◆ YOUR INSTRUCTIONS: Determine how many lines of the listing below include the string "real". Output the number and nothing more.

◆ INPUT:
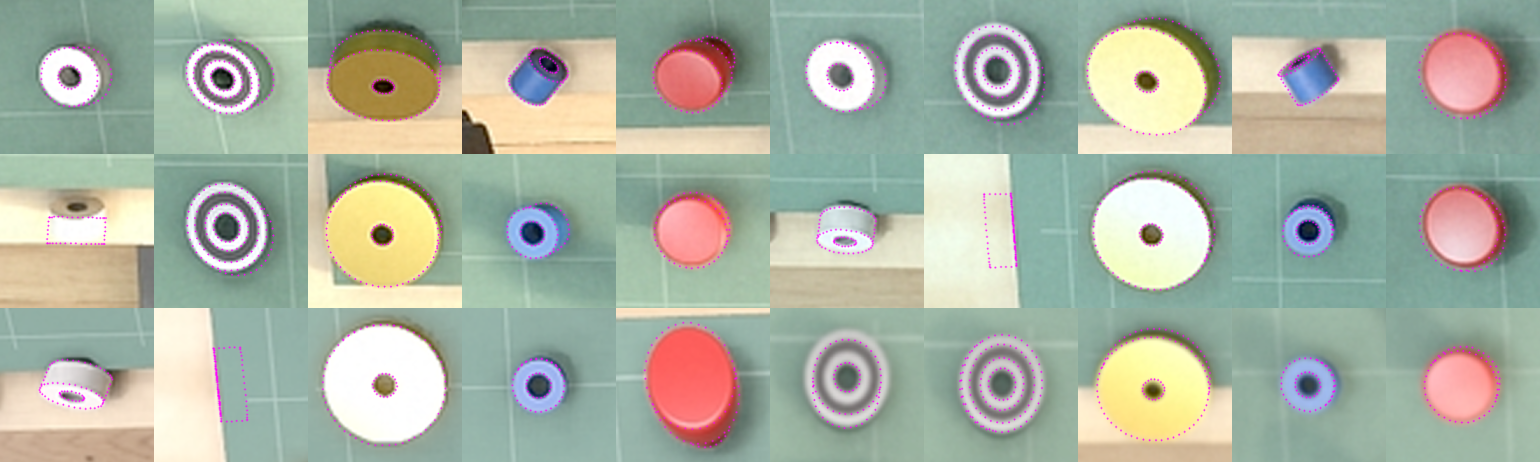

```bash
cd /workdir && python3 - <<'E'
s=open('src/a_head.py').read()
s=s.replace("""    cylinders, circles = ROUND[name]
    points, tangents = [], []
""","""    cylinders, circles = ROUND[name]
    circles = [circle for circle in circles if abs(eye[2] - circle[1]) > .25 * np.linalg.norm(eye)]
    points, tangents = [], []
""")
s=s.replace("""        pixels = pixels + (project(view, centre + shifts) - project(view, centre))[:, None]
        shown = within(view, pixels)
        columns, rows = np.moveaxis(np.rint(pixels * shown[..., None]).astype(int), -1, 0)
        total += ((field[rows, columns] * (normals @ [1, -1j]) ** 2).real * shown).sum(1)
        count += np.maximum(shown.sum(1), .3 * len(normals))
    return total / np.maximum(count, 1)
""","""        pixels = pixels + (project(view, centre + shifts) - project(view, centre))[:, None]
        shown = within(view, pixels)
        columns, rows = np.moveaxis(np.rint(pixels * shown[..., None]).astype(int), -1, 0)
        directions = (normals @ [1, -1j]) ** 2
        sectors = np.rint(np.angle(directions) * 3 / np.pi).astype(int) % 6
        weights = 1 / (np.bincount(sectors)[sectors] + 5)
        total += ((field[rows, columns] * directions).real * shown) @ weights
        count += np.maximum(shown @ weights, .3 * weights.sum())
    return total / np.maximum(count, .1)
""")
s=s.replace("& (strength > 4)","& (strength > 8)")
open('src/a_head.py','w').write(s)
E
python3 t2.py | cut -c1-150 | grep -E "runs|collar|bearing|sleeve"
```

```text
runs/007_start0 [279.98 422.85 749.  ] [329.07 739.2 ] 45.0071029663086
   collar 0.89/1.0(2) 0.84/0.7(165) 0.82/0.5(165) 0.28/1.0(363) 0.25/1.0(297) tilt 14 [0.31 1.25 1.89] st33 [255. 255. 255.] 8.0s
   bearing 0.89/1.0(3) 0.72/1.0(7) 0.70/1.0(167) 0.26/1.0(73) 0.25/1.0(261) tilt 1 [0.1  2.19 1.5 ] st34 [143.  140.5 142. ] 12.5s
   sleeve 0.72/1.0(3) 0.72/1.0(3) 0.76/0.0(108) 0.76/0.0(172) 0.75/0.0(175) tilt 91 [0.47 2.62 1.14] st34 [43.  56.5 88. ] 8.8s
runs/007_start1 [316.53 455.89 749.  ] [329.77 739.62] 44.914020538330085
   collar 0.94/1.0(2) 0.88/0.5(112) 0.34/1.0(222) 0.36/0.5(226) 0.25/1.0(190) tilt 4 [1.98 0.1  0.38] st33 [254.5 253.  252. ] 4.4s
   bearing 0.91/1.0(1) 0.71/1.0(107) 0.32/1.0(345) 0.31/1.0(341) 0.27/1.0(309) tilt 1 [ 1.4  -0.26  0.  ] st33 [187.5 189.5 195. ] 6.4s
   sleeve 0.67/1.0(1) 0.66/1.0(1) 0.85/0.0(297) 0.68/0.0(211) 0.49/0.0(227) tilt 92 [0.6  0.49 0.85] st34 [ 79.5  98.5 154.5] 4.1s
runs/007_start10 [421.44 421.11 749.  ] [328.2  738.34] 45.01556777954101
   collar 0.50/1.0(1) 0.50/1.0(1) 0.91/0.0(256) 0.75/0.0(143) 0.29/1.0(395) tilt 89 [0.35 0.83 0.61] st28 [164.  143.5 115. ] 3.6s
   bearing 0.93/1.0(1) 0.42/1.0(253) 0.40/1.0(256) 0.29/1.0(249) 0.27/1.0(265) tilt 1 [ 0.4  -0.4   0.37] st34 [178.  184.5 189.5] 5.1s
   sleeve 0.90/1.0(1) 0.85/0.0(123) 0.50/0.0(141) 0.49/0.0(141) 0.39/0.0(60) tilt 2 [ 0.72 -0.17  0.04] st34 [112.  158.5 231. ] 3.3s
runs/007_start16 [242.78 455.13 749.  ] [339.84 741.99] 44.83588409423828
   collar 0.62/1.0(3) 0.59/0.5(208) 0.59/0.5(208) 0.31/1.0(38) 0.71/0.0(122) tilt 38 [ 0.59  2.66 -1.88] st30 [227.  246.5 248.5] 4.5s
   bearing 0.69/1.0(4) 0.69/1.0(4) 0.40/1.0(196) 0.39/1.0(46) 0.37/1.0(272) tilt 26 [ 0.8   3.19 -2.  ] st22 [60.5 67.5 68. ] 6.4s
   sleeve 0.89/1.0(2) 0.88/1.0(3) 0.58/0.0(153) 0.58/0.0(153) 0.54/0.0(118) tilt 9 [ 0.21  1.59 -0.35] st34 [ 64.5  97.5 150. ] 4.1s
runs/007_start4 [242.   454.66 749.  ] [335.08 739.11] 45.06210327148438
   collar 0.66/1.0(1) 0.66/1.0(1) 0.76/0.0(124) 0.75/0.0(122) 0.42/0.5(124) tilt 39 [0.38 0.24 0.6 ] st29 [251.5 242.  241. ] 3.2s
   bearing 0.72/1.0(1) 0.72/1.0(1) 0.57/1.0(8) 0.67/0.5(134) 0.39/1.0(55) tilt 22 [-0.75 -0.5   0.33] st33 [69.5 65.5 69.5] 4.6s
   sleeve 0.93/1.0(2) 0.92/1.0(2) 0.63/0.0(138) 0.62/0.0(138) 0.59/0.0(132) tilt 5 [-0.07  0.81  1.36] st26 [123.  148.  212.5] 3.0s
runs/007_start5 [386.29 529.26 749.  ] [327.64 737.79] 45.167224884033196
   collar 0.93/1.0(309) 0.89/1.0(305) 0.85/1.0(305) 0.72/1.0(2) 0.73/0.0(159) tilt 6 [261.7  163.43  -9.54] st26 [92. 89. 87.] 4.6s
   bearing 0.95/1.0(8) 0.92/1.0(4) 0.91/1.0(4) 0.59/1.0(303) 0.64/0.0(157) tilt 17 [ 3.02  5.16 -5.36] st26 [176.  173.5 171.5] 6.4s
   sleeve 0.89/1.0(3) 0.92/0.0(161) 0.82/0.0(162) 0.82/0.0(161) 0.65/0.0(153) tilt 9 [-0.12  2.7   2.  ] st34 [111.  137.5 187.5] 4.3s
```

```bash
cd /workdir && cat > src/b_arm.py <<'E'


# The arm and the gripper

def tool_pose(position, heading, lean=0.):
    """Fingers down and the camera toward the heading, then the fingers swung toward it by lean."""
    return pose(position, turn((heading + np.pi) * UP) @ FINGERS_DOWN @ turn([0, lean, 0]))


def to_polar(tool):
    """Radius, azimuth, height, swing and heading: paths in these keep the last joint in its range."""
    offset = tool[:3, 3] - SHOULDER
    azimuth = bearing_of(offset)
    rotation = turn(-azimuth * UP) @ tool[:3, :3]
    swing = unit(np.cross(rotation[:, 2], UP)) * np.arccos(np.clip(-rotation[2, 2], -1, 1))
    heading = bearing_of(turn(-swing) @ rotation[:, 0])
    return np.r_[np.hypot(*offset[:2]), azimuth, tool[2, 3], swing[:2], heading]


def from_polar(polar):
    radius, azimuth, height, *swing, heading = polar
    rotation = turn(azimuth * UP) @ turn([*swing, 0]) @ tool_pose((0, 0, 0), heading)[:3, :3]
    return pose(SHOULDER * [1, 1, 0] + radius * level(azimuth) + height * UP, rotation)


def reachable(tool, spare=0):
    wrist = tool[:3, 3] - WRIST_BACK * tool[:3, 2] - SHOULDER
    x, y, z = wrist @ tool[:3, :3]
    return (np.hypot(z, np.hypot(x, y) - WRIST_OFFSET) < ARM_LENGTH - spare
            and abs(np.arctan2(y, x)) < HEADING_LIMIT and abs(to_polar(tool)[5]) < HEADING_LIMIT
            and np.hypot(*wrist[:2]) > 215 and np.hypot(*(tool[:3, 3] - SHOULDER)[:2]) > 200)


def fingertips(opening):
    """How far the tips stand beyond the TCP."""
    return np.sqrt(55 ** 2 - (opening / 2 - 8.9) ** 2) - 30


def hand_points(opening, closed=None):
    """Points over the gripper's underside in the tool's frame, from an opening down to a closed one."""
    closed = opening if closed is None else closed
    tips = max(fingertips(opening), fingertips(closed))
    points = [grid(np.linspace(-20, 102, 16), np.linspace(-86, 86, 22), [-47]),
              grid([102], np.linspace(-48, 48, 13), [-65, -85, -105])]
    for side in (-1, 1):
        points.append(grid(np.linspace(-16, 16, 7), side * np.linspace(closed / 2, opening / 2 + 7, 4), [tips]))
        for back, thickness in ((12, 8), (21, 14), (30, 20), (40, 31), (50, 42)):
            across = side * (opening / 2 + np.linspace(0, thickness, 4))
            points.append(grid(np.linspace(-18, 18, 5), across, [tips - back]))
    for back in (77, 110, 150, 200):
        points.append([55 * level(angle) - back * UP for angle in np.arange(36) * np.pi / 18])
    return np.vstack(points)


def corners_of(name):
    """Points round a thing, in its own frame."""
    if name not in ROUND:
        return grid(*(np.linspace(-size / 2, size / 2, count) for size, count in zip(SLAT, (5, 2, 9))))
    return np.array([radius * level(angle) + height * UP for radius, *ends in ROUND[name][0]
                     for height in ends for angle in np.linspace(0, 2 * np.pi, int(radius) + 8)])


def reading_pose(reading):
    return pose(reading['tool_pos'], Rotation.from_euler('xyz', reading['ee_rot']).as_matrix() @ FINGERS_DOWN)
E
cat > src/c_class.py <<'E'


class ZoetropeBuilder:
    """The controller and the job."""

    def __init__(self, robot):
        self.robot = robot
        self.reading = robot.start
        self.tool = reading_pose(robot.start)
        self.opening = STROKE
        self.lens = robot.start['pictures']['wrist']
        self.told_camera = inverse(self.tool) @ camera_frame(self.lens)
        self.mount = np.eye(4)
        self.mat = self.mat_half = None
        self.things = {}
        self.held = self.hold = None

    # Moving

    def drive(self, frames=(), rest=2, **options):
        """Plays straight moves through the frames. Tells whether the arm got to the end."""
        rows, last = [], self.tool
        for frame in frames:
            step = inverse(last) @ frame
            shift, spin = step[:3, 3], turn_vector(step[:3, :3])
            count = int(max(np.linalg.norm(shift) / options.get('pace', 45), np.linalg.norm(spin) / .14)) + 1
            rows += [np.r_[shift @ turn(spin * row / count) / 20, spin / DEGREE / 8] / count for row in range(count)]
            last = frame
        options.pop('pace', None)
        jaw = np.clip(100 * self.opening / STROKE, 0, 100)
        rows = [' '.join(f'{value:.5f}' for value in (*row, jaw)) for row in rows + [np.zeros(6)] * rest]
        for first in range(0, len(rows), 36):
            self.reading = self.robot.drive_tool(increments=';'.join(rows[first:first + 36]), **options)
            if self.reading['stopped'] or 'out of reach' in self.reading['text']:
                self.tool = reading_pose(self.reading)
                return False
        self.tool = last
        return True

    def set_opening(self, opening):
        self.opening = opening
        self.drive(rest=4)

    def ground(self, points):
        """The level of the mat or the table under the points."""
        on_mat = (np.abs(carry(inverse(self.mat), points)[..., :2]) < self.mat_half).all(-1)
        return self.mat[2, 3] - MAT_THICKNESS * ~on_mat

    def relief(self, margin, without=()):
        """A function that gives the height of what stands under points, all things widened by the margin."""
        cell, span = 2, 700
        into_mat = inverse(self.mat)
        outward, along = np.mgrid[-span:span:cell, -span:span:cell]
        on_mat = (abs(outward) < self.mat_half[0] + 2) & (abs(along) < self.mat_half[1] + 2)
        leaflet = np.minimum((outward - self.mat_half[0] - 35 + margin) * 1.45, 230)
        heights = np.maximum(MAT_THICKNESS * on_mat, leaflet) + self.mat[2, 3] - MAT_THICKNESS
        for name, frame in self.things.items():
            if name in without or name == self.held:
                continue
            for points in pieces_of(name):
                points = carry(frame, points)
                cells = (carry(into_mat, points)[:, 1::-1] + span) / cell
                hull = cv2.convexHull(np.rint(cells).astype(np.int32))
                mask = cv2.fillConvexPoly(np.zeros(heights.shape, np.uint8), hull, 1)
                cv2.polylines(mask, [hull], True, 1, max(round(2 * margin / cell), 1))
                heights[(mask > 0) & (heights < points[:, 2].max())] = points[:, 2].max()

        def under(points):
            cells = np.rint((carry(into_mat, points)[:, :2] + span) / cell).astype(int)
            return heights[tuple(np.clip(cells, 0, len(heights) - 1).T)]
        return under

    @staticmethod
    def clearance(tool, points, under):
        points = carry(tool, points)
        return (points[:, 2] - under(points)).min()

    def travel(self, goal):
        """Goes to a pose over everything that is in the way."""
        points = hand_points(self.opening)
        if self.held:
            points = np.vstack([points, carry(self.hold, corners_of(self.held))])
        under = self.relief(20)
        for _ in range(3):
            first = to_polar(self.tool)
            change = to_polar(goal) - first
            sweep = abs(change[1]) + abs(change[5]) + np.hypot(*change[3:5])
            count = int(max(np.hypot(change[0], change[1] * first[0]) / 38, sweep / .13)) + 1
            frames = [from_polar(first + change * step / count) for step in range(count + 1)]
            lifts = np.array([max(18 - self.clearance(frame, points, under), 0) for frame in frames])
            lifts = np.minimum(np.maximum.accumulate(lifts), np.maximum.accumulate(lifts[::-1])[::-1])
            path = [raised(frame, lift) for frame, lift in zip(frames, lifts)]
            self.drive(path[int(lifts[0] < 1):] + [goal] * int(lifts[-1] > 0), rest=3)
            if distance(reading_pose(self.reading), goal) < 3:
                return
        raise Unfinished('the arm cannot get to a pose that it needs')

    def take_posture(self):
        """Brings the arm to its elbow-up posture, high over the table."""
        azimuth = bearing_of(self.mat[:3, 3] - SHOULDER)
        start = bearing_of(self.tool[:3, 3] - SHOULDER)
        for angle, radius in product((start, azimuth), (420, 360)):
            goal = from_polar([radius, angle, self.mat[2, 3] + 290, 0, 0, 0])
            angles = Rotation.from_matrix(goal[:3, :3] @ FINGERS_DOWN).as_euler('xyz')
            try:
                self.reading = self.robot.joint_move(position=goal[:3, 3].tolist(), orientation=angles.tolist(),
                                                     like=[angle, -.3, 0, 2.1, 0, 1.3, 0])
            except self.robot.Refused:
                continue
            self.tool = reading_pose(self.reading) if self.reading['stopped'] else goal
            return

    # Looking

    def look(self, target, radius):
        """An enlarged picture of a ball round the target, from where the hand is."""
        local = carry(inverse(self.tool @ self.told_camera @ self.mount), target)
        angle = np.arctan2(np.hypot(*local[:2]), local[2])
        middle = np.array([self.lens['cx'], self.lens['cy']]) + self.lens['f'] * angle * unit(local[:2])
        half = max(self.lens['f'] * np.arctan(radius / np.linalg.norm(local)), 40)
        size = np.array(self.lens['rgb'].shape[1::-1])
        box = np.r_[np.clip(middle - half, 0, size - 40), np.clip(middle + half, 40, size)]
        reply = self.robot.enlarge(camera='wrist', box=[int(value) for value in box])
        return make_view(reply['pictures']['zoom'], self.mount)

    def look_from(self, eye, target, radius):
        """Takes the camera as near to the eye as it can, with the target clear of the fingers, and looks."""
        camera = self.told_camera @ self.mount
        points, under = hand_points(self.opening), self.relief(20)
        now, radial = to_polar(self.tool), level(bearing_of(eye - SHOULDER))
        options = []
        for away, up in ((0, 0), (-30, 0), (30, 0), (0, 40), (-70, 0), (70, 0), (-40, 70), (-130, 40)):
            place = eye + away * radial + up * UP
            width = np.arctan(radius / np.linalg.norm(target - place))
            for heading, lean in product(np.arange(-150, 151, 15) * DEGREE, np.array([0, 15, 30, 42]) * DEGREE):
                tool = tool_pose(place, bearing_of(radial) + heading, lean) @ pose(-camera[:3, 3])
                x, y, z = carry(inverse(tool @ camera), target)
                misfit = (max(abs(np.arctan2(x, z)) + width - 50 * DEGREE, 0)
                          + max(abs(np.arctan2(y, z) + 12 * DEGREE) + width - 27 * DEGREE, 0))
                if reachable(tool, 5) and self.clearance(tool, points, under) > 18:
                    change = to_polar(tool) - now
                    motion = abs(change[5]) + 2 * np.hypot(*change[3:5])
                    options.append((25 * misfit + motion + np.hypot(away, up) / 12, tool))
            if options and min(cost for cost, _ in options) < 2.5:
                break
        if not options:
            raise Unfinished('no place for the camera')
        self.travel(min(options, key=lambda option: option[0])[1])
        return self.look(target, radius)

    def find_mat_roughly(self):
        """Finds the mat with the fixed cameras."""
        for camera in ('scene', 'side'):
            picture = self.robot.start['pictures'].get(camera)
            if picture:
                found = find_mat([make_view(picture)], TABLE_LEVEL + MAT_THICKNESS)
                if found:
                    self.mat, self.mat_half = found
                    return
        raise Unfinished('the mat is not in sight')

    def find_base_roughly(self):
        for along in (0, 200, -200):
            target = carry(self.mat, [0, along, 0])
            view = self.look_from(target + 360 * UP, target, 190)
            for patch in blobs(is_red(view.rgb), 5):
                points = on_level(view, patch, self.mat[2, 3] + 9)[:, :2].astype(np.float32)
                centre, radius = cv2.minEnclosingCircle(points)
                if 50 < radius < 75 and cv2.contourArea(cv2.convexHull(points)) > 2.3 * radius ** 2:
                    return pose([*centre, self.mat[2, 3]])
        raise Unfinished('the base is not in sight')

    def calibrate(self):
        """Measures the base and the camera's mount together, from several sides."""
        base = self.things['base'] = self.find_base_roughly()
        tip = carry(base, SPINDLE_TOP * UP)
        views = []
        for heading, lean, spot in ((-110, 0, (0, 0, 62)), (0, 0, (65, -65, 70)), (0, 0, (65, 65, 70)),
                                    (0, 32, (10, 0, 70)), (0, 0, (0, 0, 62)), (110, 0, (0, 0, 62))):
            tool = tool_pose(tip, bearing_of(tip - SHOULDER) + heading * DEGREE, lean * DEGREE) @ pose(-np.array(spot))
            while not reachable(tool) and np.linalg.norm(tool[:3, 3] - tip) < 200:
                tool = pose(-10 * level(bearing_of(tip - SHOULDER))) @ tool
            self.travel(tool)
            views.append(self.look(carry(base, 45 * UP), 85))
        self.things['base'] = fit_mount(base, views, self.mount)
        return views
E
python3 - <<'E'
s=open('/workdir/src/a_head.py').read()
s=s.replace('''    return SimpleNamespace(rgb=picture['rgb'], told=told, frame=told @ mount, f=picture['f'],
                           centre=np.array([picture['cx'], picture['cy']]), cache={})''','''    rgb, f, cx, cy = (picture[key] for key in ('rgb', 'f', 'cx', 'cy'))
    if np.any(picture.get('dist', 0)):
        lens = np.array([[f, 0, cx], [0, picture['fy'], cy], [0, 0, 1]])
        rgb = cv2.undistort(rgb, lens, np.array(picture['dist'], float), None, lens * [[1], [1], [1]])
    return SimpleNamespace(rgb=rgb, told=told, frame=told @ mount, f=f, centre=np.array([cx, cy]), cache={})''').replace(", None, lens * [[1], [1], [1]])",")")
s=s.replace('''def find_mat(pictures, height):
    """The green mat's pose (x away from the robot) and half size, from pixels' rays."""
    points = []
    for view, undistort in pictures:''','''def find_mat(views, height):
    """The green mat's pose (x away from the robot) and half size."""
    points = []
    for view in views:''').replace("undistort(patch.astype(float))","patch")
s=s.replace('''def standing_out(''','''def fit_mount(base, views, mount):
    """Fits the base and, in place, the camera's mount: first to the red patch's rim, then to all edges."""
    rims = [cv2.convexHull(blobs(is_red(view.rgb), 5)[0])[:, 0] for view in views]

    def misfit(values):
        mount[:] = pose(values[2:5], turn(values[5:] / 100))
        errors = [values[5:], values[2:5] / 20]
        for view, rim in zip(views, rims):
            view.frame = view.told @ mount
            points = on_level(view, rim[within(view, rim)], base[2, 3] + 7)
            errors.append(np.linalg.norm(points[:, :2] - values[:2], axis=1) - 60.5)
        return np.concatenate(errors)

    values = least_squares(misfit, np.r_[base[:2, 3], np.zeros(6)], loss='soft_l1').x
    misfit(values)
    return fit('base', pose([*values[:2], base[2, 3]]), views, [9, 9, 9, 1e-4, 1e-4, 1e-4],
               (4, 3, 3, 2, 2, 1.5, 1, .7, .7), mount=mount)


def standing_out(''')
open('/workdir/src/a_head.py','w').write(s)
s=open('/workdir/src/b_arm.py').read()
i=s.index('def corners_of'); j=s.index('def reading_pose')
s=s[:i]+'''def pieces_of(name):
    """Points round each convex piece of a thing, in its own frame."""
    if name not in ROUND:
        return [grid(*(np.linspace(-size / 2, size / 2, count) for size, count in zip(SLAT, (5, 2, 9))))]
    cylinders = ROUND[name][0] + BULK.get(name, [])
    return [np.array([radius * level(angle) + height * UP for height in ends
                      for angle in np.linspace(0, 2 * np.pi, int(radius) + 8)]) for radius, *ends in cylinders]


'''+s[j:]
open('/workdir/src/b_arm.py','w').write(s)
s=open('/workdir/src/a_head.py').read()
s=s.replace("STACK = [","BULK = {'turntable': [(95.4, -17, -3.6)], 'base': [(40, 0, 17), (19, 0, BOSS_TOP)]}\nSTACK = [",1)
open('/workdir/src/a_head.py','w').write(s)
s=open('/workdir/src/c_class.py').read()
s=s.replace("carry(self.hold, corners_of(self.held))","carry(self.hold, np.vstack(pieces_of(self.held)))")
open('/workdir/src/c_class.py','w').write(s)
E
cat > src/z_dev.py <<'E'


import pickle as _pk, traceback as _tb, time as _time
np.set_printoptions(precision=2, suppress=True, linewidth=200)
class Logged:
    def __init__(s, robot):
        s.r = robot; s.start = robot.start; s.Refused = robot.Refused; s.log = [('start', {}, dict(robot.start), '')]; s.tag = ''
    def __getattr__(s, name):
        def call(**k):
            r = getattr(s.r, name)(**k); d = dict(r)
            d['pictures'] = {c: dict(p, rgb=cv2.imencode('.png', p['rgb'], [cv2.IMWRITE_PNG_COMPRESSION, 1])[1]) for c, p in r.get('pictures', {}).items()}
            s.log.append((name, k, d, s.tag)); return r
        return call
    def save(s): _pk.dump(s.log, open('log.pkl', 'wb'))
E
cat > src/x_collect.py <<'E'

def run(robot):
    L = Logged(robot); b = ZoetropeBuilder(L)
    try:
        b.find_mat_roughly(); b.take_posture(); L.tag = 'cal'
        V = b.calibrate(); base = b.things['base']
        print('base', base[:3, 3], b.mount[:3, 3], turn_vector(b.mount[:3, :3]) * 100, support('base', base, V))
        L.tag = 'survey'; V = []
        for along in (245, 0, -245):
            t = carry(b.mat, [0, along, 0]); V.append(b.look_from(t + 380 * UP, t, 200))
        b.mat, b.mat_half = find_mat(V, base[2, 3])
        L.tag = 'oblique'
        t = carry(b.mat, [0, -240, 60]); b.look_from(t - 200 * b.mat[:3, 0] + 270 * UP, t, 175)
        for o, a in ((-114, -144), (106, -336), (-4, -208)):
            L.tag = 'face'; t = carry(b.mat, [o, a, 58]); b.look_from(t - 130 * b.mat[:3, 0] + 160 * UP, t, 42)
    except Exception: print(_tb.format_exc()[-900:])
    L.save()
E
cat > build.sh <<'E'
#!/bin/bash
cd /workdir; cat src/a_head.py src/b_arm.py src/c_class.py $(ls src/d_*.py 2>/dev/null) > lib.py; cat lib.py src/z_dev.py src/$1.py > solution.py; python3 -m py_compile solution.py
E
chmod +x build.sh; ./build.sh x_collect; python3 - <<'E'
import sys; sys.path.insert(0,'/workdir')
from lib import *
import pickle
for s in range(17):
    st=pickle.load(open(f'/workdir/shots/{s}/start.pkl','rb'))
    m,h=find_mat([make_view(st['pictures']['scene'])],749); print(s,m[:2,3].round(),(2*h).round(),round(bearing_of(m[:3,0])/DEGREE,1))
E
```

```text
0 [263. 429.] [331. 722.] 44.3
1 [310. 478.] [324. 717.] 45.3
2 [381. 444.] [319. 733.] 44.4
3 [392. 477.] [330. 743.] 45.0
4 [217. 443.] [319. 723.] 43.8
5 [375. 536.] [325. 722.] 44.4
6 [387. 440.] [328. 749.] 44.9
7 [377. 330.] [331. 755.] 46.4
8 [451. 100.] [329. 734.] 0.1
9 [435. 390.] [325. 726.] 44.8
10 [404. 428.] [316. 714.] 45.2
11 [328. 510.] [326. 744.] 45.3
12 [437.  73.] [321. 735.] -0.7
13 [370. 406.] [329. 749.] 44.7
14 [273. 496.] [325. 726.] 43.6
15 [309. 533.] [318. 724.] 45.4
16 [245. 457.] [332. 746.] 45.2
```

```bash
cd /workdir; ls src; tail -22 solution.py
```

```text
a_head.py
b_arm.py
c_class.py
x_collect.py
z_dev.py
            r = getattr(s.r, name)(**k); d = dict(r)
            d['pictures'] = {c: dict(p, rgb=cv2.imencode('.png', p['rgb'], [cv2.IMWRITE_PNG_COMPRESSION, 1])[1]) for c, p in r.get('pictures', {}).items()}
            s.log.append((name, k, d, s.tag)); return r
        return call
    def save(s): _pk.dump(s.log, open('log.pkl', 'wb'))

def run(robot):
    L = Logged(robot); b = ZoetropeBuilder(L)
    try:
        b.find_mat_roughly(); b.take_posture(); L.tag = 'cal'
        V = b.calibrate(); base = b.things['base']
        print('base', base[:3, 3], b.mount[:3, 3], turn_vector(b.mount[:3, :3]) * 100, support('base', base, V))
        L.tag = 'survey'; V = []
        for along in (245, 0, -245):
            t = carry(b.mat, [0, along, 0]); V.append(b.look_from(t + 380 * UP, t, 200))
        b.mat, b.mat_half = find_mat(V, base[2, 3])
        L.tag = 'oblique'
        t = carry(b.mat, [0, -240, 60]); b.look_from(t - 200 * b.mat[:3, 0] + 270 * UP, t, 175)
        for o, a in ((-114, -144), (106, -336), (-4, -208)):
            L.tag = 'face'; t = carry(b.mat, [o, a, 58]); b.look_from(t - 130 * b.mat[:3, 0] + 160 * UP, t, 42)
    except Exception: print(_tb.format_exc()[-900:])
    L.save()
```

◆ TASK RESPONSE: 2